Brand equity is the measure of the perceived worth of a brand’s product, especially when compared to a generic equivalent product. Brand equity is a measurement of how much customers trust your brand’s product over another similar product, which can indicate how much more likely a customer is to pick your product over others. 

For example, customers often turn to companies they trust when looking for a solution. Sometimes, they choose that company even if the product is slightly more expensive because they recognize and trust the name. For example, a customer looking for a quick OTC pain reliever may turn to Tylenol over a drugstore generic alternative because they know the brand and trust it. That is the essence of brand equity. 

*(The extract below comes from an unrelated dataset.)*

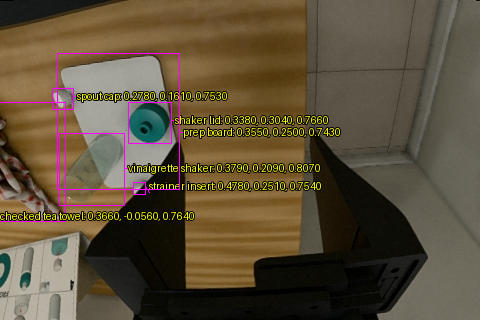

Why is Brand Equity Important?

Theoretically, the better your brand equity, the better your company will perform in sales and public perception compared to other brands. If your brand consistently impresses customers and reaches their expectations, you will develop more positive brand equity. If your brand fails to satisfy your customers because of negative experiences or perceptions, your brand will experience more negative brand equity. 

Positive Brand Equity vs. Negative Brand Equity

When discussing brand equity, the terms positive and negative brand equity will arise. Understanding the difference between positive and negative brand equity is crucial for businesses aiming to build a strong, reputable brand.

Positive brand equity leads to high levels of customer loyalty and advocacy. Customers who perceive a brand positively are more likely to make repeat purchases and recommend the brand to others. This loyalty translates into stable revenue and organic growth through word-of-mouth marketing. 

Conversely, negative brand equity results in customer distrust and attrition. Customers who have negative perceptions of a brand are likely to switch to competitors, leading to a decline in market share. Negative experiences, such as poor product quality or inadequate customer service, can severely damage a brand’s reputation. For example, scandals involving product safety can lead to widespread distrust and loss of customers.

Benefits of Brand Equity

Brand equity can have a meaningful impact on your company. While it’s obvious that brand equity improves public perception and recognition, there are several other benefits of nurturing brand equity that can help your company. 

Increased Customer Loyalty

One of the primary benefits of strong brand equity is increased customer loyalty. Customers who trust and have positive associations with a brand are more likely to become repeat buyers. This loyalty not only ensures steady revenue but also reduces marketing costs, as retaining existing customers is often more cost-effective than acquiring new ones. 

Enhanced Marketing Effectiveness

Marketing efforts are more effective when a brand has strong equity. Consumers are more receptive to marketing messages from brands they know and trust, leading to higher engagement and conversion rates. Additionally, positive customer feedback such as Google reviews from loyal customers can amplify marketing campaigns, extending their reach and impact without additional cost.

Competitive Advantage

Strong brand equity provides a significant competitive advantage. It differentiates a company’s products and services from those of competitors, making it harder for new entrants to capture market share. Established brands with strong equity enjoy top-of-mind awareness among consumers, making them the preferred choice in their respective categories. This competitive edge is crucial for long-term success and market leadership.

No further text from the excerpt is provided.